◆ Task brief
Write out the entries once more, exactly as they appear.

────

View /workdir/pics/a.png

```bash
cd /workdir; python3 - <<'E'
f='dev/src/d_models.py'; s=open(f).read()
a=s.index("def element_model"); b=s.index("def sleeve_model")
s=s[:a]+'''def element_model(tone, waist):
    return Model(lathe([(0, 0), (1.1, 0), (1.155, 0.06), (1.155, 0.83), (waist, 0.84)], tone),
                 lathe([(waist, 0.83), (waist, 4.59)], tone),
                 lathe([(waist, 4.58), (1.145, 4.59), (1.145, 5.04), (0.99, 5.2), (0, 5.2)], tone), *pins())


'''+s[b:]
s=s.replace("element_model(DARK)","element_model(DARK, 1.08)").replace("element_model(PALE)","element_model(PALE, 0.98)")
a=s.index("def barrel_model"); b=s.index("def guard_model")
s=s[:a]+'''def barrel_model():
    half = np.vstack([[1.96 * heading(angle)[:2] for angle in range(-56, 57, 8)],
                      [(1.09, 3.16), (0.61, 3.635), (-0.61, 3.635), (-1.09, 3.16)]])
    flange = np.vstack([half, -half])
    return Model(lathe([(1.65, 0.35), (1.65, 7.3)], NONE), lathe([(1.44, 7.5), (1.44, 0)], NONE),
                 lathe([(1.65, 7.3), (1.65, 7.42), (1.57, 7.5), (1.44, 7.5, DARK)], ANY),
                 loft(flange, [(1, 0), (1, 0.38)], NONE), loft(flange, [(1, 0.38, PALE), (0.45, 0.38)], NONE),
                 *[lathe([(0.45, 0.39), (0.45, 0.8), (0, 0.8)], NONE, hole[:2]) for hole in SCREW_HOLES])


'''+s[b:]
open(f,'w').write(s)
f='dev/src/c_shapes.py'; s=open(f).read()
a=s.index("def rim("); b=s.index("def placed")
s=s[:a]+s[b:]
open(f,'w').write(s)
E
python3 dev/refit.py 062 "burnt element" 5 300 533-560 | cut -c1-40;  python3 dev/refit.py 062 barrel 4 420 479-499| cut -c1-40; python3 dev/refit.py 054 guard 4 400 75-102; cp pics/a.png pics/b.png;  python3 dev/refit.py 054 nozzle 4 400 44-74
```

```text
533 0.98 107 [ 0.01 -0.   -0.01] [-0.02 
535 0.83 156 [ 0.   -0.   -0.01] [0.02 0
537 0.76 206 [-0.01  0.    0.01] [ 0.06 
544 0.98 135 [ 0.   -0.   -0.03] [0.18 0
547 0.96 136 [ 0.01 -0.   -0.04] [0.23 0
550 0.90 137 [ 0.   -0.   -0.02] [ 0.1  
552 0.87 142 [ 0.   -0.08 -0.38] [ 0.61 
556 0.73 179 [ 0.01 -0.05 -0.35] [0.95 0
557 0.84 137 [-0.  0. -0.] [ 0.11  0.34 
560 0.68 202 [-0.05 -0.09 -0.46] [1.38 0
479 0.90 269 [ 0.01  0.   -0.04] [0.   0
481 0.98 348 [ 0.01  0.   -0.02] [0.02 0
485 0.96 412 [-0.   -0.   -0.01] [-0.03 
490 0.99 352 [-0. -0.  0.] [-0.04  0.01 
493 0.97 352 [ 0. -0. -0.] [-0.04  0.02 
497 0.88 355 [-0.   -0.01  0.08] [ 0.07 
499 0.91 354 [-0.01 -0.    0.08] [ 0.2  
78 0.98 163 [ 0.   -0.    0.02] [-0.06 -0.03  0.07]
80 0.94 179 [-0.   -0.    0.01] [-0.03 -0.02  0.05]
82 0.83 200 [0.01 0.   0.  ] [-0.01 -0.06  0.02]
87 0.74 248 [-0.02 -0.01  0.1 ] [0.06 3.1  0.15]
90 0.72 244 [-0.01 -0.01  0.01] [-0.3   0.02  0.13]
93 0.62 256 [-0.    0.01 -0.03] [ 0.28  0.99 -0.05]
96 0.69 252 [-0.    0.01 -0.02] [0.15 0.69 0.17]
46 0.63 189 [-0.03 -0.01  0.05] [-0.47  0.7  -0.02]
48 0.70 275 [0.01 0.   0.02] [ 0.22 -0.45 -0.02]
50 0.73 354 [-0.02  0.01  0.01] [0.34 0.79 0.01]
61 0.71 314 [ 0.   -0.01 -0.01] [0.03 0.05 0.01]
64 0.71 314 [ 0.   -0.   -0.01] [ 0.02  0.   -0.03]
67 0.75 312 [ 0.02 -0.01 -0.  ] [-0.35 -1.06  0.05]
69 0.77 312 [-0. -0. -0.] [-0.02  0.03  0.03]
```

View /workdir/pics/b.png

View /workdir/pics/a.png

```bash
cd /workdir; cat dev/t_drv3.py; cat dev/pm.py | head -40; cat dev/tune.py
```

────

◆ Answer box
View /workdir/pics/a.png

```bash
cd /workdir; python3 - <<'E'
f='dev/src/d_models.py'; s=open(f).read()
a=s.index("def element_model"); b=s.index("def sleeve_model")
s=s[:a]+'''def element_model(tone, waist):
    return Model(lathe([(0, 0), (1.1, 0), (1.155, 0.06), (1.155, 0.83), (waist, 0.84)], tone),
                 lathe([(waist, 0.83), (waist, 4.59)], tone),
                 lathe([(waist, 4.58), (1.145, 4.59), (1.145, 5.04), (0.99, 5.2), (0, 5.2)], tone), *pins())


'''+s[b:]
s=s.replace("element_model(DARK)","element_model(DARK, 1.08)").replace("element_model(PALE)","element_model(PALE, 0.98)")
a=s.index("def barrel_model"); b=s.index("def guard_model")
s=s[:a]+'''def barrel_model():
    half = np.vstack([[1.96 * heading(angle)[:2] for angle in range(-56, 57, 8)],
                      [(1.09, 3.16), (0.61, 3.635), (-0.61, 3.635), (-1.09, 3.16)]])
    flange = np.vstack([half, -half])
    return Model(lathe([(1.65, 0.35), (1.65, 7.3)], NONE), lathe([(1.44, 7.5), (1.44, 0)], NONE),
                 lathe([(1.65, 7.3), (1.65, 7.42), (1.57, 7.5), (1.44, 7.5, DARK)], ANY),
                 loft(flange, [(1, 0), (1, 0.38)], NONE), loft(flange, [(1, 0.38, PALE), (0.45, 0.38)], NONE),
                 *[lathe([(0.45, 0.39), (0.45, 0.8), (0, 0.8)], NONE, hole[:2]) for hole in SCREW_HOLES])


'''+s[b:]
open(f,'w').write(s)
f='dev/src/c_shapes.py'; s=open(f).read()
a=s.index("def rim("); b=s.index("def placed")
s=s[:a]+s[b:]
open(f,'w').write(s)
E
python3 dev/refit.py 062 "burnt element" 5 300 533-560 | cut -c1-40;  python3 dev/refit.py 062 barrel 4 420 479-499| cut -c1-40; python3 dev/refit.py 054 guard 4 400 75-102; cp pics/a.png pics/b.png;  python3 dev/refit.py 054 nozzle 4 400 44-74
```

```text
533 0.98 107 [ 0.01 -0.   -0.01] [-0.02 
535 0.83 156 [ 0.   -0.   -0.01] [0.02 0
537 0.76 206 [-0.01  0.    0.01] [ 0.06 
544 0.98 135 [ 0.   -0.   -0.03] [0.18 0
547 0.96 136 [ 0.01 -0.   -0.04] [0.23 0
550 0.90 137 [ 0.   -0.   -0.02] [ 0.1  
552 0.87 142 [ 0.   -0.08 -0.38] [ 0.61 
556 0.73 179 [ 0.01 -0.05 -0.35] [0.95 0
557 0.84 137 [-0.  0. -0.] [ 0.11  0.34 
560 0.68 202 [-0.05 -0.09 -0.46] [1.38 0
479 0.90 269 [ 0.01  0.   -0.04] [0.   0
481 0.98 348 [ 0.01  0.   -0.02] [0.02 0
485 0.96 412 [-0.   -0.   -0.01] [-0.03 
490 0.99 352 [-0. -0.  0.] [-0.04  0.01 
493 0.97 352 [ 0. -0. -0.] [-0.04  0.02 
497 0.88 355 [-0.   -0.01  0.08] [ 0.07 
499 0.91 354 [-0.01 -0.    0.08] [ 0.2  
78 0.98 163 [ 0.   -0.    0.02] [-0.06 -0.03  0.07]
80 0.94 179 [-0.   -0.    0.01] [-0.03 -0.02  0.05]
82 0.83 200 [0.01 0.   0.  ] [-0.01 -0.06  0.02]
87 0.74 248 [-0.02 -0.01  0.1 ] [0.06 3.1  0.15]
90 0.72 244 [-0.01 -0.01  0.01] [-0.3   0.02  0.13]
93 0.62 256 [-0.    0.01 -0.03] [ 0.28  0.99 -0.05]
96 0.69 252 [-0.    0.01 -0.02] [0.15 0.69 0.17]
46 0.63 189 [-0.03 -0.01  0.05] [-0.47  0.7  -0.02]
48 0.70 275 [0.01 0.   0.02] [ 0.22 -0.45 -0.02]
50 0.73 354 [-0.02  0.01  0.01] [0.34 0.79 0.01]
61 0.71 314 [ 0.   -0.01 -0.01] [0.03 0.05 0.01]
64 0.71 314 [ 0.   -0.   -0.01] [ 0.02  0.   -0.03]
67 0.75 312 [ 0.02 -0.01 -0.  ] [-0.35 -1.06  0.05]
69 0.77 312 [-0. -0. -0.] [-0.02  0.03  0.03]
```

View /workdir/pics/b.png

View /workdir/pics/a.png

```bash
cd /workdir; cat dev/t_drv3.py; cat dev/pm.py | head -40; cat dev/tune.py
```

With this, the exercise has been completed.